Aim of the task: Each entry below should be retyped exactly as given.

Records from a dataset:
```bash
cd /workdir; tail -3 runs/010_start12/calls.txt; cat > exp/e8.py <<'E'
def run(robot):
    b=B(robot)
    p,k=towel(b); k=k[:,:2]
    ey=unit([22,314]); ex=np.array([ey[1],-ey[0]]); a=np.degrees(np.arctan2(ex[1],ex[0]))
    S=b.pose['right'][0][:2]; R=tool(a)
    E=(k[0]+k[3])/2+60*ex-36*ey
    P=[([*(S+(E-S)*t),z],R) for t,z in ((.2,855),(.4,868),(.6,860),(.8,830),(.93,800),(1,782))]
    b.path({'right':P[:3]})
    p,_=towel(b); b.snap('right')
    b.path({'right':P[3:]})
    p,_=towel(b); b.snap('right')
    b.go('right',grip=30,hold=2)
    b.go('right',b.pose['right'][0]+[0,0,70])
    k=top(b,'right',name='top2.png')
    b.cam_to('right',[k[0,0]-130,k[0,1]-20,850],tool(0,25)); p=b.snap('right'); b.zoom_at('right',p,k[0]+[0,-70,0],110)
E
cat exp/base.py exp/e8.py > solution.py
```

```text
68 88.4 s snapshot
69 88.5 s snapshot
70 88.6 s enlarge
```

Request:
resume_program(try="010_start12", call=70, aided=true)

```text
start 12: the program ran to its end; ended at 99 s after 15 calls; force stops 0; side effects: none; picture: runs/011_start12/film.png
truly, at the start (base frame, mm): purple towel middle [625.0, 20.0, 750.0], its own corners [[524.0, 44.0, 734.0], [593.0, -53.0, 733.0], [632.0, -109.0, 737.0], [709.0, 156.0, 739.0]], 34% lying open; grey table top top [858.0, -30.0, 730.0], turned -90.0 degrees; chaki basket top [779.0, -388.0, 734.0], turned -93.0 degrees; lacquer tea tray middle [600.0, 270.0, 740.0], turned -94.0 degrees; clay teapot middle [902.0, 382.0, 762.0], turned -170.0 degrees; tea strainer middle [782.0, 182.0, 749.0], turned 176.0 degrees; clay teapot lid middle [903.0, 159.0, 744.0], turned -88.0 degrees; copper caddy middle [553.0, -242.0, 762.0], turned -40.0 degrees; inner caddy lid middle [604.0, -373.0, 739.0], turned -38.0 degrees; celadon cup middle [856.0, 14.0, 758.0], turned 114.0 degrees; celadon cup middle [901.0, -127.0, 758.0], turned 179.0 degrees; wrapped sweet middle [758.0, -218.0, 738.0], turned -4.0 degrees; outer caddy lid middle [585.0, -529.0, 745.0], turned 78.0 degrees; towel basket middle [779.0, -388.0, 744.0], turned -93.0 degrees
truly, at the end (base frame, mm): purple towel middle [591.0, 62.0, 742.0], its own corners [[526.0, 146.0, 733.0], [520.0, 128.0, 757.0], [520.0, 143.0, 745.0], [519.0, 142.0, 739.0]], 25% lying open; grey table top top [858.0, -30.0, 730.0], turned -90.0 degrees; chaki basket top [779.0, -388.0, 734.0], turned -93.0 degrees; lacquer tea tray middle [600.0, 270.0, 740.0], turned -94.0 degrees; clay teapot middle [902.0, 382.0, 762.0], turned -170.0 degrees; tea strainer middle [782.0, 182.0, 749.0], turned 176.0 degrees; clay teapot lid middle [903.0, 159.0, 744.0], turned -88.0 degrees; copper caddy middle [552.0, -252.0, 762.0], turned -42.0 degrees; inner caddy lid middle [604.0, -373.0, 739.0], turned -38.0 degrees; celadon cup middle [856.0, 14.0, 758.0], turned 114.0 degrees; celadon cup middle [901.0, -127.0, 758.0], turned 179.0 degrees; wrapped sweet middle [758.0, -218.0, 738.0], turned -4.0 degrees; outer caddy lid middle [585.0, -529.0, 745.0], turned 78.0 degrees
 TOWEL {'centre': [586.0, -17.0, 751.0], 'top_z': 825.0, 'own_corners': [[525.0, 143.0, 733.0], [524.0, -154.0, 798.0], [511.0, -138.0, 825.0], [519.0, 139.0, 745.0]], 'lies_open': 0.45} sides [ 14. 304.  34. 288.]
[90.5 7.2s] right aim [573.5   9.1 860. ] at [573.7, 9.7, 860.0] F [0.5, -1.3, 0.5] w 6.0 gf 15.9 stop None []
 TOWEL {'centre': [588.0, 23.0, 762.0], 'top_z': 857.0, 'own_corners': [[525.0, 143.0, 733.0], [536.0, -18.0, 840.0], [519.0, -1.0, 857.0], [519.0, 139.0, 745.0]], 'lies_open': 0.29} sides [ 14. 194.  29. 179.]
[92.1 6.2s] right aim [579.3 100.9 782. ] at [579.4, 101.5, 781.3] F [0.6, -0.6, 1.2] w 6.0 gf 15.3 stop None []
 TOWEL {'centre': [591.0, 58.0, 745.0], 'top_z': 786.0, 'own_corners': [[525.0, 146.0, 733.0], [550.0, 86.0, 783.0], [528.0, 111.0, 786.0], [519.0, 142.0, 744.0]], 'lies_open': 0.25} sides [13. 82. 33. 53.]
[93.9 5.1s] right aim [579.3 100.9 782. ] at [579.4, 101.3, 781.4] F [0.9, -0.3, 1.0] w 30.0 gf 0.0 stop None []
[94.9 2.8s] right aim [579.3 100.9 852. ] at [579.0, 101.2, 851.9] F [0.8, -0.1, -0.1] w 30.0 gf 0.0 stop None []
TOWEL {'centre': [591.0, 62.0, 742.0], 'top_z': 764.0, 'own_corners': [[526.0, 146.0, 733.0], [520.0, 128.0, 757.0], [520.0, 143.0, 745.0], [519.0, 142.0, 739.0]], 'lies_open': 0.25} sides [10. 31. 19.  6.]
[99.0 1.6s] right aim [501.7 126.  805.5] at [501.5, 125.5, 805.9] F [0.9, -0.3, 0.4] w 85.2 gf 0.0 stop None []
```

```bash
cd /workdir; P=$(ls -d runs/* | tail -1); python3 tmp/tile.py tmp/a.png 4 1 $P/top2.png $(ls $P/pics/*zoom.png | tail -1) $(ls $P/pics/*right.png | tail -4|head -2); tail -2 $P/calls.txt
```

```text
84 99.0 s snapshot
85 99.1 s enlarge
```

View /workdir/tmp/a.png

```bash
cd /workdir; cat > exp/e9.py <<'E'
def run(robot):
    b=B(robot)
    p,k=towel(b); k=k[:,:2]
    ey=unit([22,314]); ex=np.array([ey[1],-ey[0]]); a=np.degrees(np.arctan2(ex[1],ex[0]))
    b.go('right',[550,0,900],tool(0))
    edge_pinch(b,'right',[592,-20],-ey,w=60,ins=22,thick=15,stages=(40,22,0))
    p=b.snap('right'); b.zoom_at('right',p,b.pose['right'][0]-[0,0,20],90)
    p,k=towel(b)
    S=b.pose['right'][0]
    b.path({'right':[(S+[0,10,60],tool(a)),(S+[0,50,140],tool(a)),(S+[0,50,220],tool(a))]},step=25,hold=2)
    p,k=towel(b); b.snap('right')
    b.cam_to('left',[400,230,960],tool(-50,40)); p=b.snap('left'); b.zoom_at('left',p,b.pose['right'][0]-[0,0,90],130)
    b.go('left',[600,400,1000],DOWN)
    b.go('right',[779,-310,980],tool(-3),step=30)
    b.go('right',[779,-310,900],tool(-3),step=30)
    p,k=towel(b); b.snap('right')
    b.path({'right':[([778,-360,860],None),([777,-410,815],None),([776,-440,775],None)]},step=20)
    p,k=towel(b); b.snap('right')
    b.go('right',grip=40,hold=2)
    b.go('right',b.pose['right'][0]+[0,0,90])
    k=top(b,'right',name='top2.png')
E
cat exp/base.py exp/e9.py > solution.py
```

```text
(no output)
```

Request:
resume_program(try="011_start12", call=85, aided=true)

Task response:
```bash
cd /workdir; tail -3 runs/010_start12/calls.txt; cat > exp/e8.py <<'E'
def run(robot):
    b=B(robot)
    p,k=towel(b); k=k[:,:2]
    ey=unit([22,314]); ex=np.array([ey[1],-ey[0]]); a=np.degrees(np.arctan2(ex[1],ex[0]))
    S=b.pose['right'][0][:2]; R=tool(a)
    E=(k[0]+k[3])/2+60*ex-36*ey
    P=[([*(S+(E-S)*t),z],R) for t,z in ((.2,855),(.4,868),(.6,860),(.8,830),(.93,800),(1,782))]
    b.path({'right':P[:3]})
    p,_=towel(b); b.snap('right')
    b.path({'right':P[3:]})
    p,_=towel(b); b.snap('right')
    b.go('right',grip=30,hold=2)
    b.go('right',b.pose['right'][0]+[0,0,70])
    k=top(b,'right',name='top2.png')
    b.cam_to('right',[k[0,0]-130,k[0,1]-20,850],tool(0,25)); p=b.snap('right'); b.zoom_at('right',p,k[0]+[0,-70,0],110)
E
cat exp/base.py exp/e8.py > solution.py
```

```text
68 88.4 s snapshot
69 88.5 s snapshot
70 88.6 s enlarge
```

Request:
resume_program(try="010_start12", call=70, aided=true)

```text
start 12: the program ran to its end; ended at 99 s after 15 calls; force stops 0; side effects: none; picture: runs/011_start12/film.png
truly, at the start (base frame, mm): purple towel middle [625.0, 20.0, 750.0], its own corners [[524.0, 44.0, 734.0], [593.0, -53.0, 733.0], [632.0, -109.0, 737.0], [709.0, 156.0, 739.0]], 34% lying open; grey table top top [858.0, -30.0, 730.0], turned -90.0 degrees; chaki basket top [779.0, -388.0, 734.0], turned -93.0 degrees; lacquer tea tray middle [600.0, 270.0, 740.0], turned -94.0 degrees; clay teapot middle [902.0, 382.0, 762.0], turned -170.0 degrees; tea strainer middle [782.0, 182.0, 749.0], turned 176.0 degrees; clay teapot lid middle [903.0, 159.0, 744.0], turned -88.0 degrees; copper caddy middle [553.0, -242.0, 762.0], turned -40.0 degrees; inner caddy lid middle [604.0, -373.0, 739.0], turned -38.0 degrees; celadon cup middle [856.0, 14.0, 758.0], turned 114.0 degrees; celadon cup middle [901.0, -127.0, 758.0], turned 179.0 degrees; wrapped sweet middle [758.0, -218.0, 738.0], turned -4.0 degrees; outer caddy lid middle [585.0, -529.0, 745.0], turned 78.0 degrees; towel basket middle [779.0, -388.0, 744.0], turned -93.0 degrees
truly, at the end (base frame, mm): purple towel middle [591.0, 62.0, 742.0], its own corners [[526.0, 146.0, 733.0], [520.0, 128.0, 757.0], [520.0, 143.0, 745.0], [519.0, 142.0, 739.0]], 25% lying open; grey table top top [858.0, -30.0, 730.0], turned -90.0 degrees; chaki basket top [779.0, -388.0, 734.0], turned -93.0 degrees; lacquer tea tray middle [600.0, 270.0, 740.0], turned -94.0 degrees; clay teapot middle [902.0, 382.0, 762.0], turned -170.0 degrees; tea strainer middle [782.0, 182.0, 749.0], turned 176.0 degrees; clay teapot lid middle [903.0, 159.0, 744.0], turned -88.0 degrees; copper caddy middle [552.0, -252.0, 762.0], turned -42.0 degrees; inner caddy lid middle [604.0, -373.0, 739.0], turned -38.0 degrees; celadon cup middle [856.0, 14.0, 758.0], turned 114.0 degrees; celadon cup middle [901.0, -127.0, 758.0], turned 179.0 degrees; wrapped sweet middle [758.0, -218.0, 738.0], turned -4.0 degrees; outer caddy lid middle [585.0, -529.0, 745.0], turned 78.0 degrees
 TOWEL {'centre': [586.0, -17.0, 751.0], 'top_z': 825.0, 'own_corners': [[525.0, 143.0, 733.0], [524.0, -154.0, 798.0], [511.0, -138.0, 825.0], [519.0, 139.0, 745.0]], 'lies_open': 0.45} sides [ 14. 304.  34. 288.]
[90.5 7.2s] right aim [573.5   9.1 860. ] at [573.7, 9.7, 860.0] F [0.5, -1.3, 0.5] w 6.0 gf 15.9 stop None []
 TOWEL {'centre': [588.0, 23.0, 762.0], 'top_z': 857.0, 'own_corners': [[525.0, 143.0, 733.0], [536.0, -18.0, 840.0], [519.0, -1.0, 857.0], [519.0, 139.0, 745.0]], 'lies_open': 0.29} sides [ 14. 194.  29. 179.]
[92.1 6.2s] right aim [579.3 100.9 782. ] at [579.4, 101.5, 781.3] F [0.6, -0.6, 1.2] w 6.0 gf 15.3 stop None []
 TOWEL {'centre': [591.0, 58.0, 745.0], 'top_z': 786.0, 'own_corners': [[525.0, 146.0, 733.0], [550.0, 86.0, 783.0], [528.0, 111.0, 786.0], [519.0, 142.0, 744.0]], 'lies_open': 0.25} sides [13. 82. 33. 53.]
[93.9 5.1s] right aim [579.3 100.9 782. ] at [579.4, 101.3, 781.4] F [0.9, -0.3, 1.0] w 30.0 gf 0.0 stop None []
[94.9 2.8s] right aim [579.3 100.9 852. ] at [579.0, 101.2, 851.9] F [0.8, -0.1, -0.1] w 30.0 gf 0.0 stop None []
TOWEL {'centre': [591.0, 62.0, 742.0], 'top_z': 764.0, 'own_corners': [[526.0, 146.0, 733.0], [520.0, 128.0, 757.0], [520.0, 143.0, 745.0], [519.0, 142.0, 739.0]], 'lies_open': 0.25} sides [10. 31. 19.  6.]
[99.0 1.6s] right aim [501.7 126.  805.5] at [501.5, 125.5, 805.9] F [0.9, -0.3, 0.4] w 85.2 gf 0.0 stop None []
```

```bash
cd /workdir; P=$(ls -d runs/* | tail -1); python3 tmp/tile.py tmp/a.png 4 1 $P/top2.png $(ls $P/pics/*zoom.png | tail -1) $(ls $P/pics/*right.png | tail -4|head -2); tail -2 $P/calls.txt
```

```text
84 99.0 s snapshot
85 99.1 s enlarge
```

View /workdir/tmp/a.png

```bash
cd /workdir; cat > exp/e9.py <<'E'
def run(robot):
    b=B(robot)
    p,k=towel(b); k=k[:,:2]
    ey=unit([22,314]); ex=np.array([ey[1],-ey[0]]); a=np.degrees(np.arctan2(ex[1],ex[0]))
    b.go('right',[550,0,900],tool(0))
    edge_pinch(b,'right',[592,-20],-ey,w=60,ins=22,thick=15,stages=(40,22,0))
    p=b.snap('right'); b.zoom_at('right',p,b.pose['right'][0]-[0,0,20],90)
    p,k=towel(b)
    S=b.pose['right'][0]
    b.path({'right':[(S+[0,10,60],tool(a)),(S+[0,50,140],tool(a)),(S+[0,50,220],tool(a))]},step=25,hold=2)
    p,k=towel(b); b.snap('right')
    b.cam_to('left',[400,230,960],tool(-50,40)); p=b.snap('left'); b.zoom_at('left',p,b.pose['right'][0]-[0,0,90],130)
    b.go('left',[600,400,1000],DOWN)
    b.go('right',[779,-310,980],tool(-3),step=30)
    b.go('right',[779,-310,900],tool(-3),step=30)
    p,k=towel(b); b.snap('right')
    b.path({'right':[([778,-360,860],None),([777,-410,815],None),([776,-440,775],None)]},step=20)
    p,k=towel(b); b.snap('right')
    b.go('right',grip=40,hold=2)
    b.go('right',b.pose['right'][0]+[0,0,90])
    k=top(b,'right',name='top2.png')
E
cat exp/base.py exp/e9.py > solution.py
```

```text
(no output)
```

Request:
resume_program(try="011_start12", call=85, aided=true)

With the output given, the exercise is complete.